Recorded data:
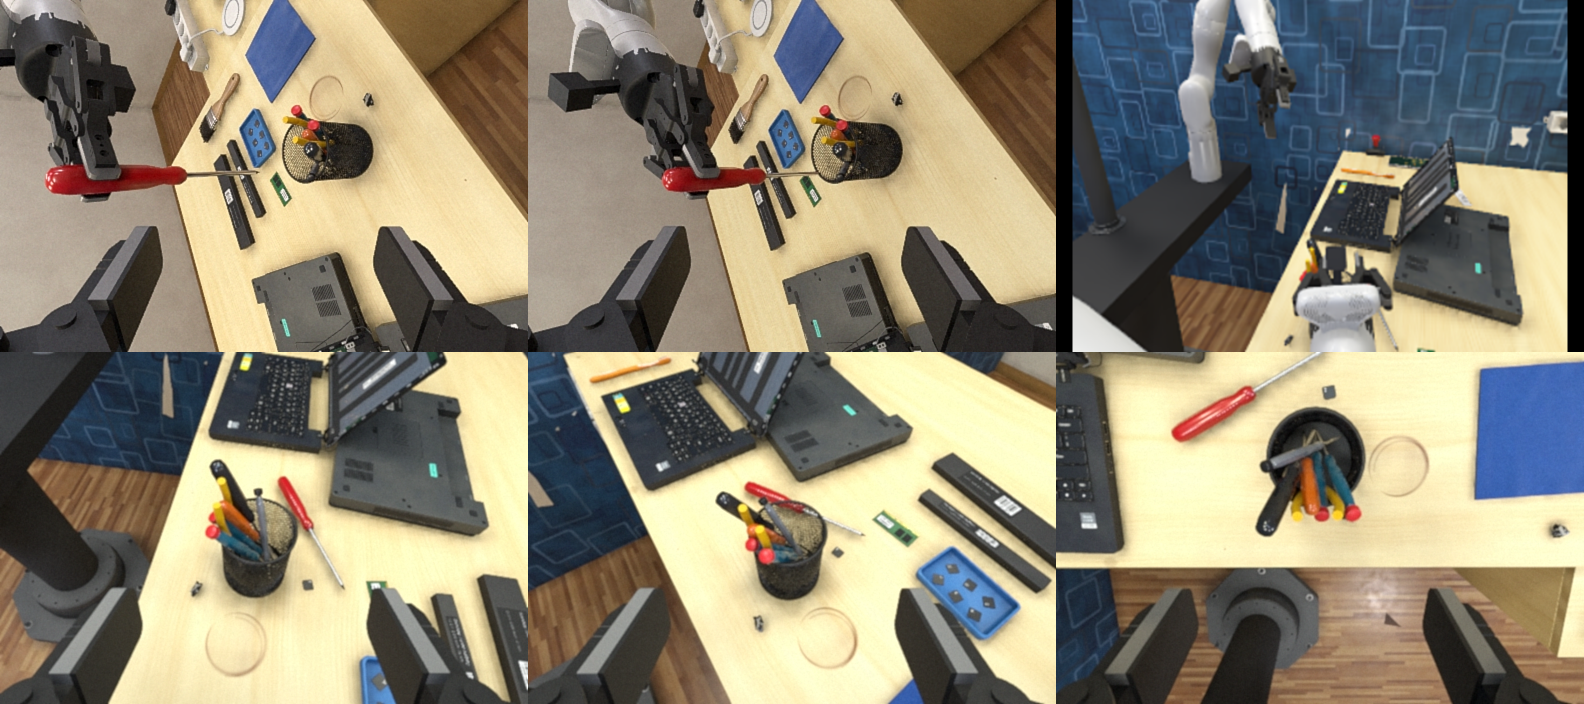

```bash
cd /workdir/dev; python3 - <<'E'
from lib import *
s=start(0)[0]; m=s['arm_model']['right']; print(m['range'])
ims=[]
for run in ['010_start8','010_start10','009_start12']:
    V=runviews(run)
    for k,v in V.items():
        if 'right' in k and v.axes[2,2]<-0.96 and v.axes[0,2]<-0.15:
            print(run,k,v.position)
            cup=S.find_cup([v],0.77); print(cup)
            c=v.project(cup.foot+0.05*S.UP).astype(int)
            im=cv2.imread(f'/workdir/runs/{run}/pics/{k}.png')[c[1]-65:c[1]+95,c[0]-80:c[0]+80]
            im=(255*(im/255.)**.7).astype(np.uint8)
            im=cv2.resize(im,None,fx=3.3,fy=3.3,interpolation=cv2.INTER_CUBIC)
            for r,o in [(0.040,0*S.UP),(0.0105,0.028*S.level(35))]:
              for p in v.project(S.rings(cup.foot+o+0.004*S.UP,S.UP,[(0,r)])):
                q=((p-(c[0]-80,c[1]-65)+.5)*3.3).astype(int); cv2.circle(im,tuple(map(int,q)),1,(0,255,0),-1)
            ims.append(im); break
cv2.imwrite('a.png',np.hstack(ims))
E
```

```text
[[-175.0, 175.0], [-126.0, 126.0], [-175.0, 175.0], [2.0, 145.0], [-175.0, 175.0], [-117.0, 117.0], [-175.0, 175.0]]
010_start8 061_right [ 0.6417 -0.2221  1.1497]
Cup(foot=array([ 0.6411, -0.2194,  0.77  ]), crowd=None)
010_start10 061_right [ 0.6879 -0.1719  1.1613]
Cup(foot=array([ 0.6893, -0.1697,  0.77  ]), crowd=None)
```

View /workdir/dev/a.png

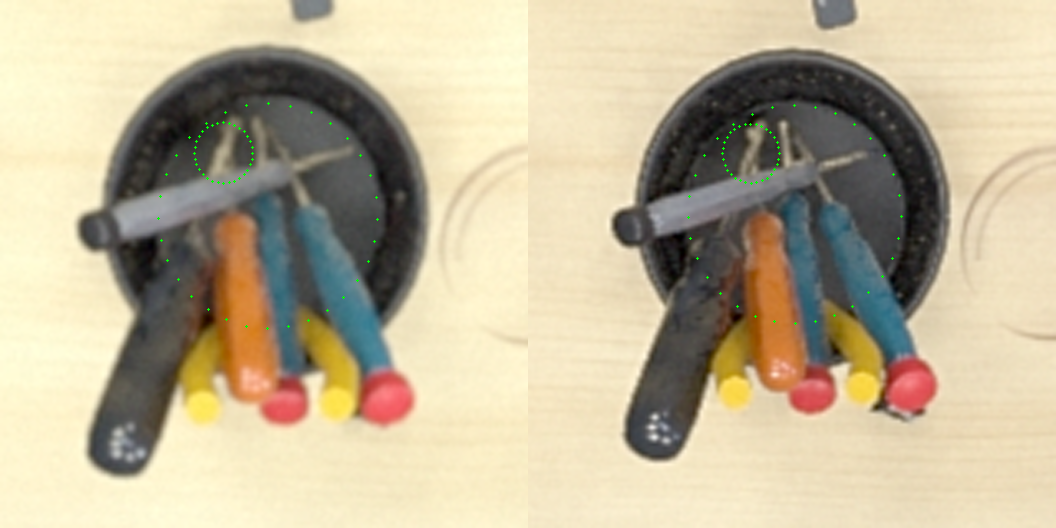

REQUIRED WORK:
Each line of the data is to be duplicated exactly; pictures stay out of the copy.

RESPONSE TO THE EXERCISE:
```bash
cd /workdir/dev; python3 - <<'E'
from lib import *
s=start(0)[0]; m=s['arm_model']['right']; print(m['range'])
ims=[]
for run in ['010_start8','010_start10','009_start12']:
    V=runviews(run)
    for k,v in V.items():
        if 'right' in k and v.axes[2,2]<-0.96 and v.axes[0,2]<-0.15:
            print(run,k,v.position)
            cup=S.find_cup([v],0.77); print(cup)
            c=v.project(cup.foot+0.05*S.UP).astype(int)
            im=cv2.imread(f'/workdir/runs/{run}/pics/{k}.png')[c[1]-65:c[1]+95,c[0]-80:c[0]+80]
            im=(255*(im/255.)**.7).astype(np.uint8)
            im=cv2.resize(im,None,fx=3.3,fy=3.3,interpolation=cv2.INTER_CUBIC)
            for r,o in [(0.040,0*S.UP),(0.0105,0.028*S.level(35))]:
              for p in v.project(S.rings(cup.foot+o+0.004*S.UP,S.UP,[(0,r)])):
                q=((p-(c[0]-80,c[1]-65)+.5)*3.3).astype(int); cv2.circle(im,tuple(map(int,q)),1,(0,255,0),-1)
            ims.append(im); break
cv2.imwrite('a.png',np.hstack(ims))
E
```

```text
[[-175.0, 175.0], [-126.0, 126.0], [-175.0, 175.0], [2.0, 145.0], [-175.0, 175.0], [-117.0, 117.0], [-175.0, 175.0]]
010_start8 061_right [ 0.6417 -0.2221  1.1497]
Cup(foot=array([ 0.6411, -0.2194,  0.77  ]), crowd=None)
010_start10 061_right [ 0.6879 -0.1719  1.1613]
Cup(foot=array([ 0.6893, -0.1697,  0.77  ]), crowd=None)
```

View /workdir/dev/a.png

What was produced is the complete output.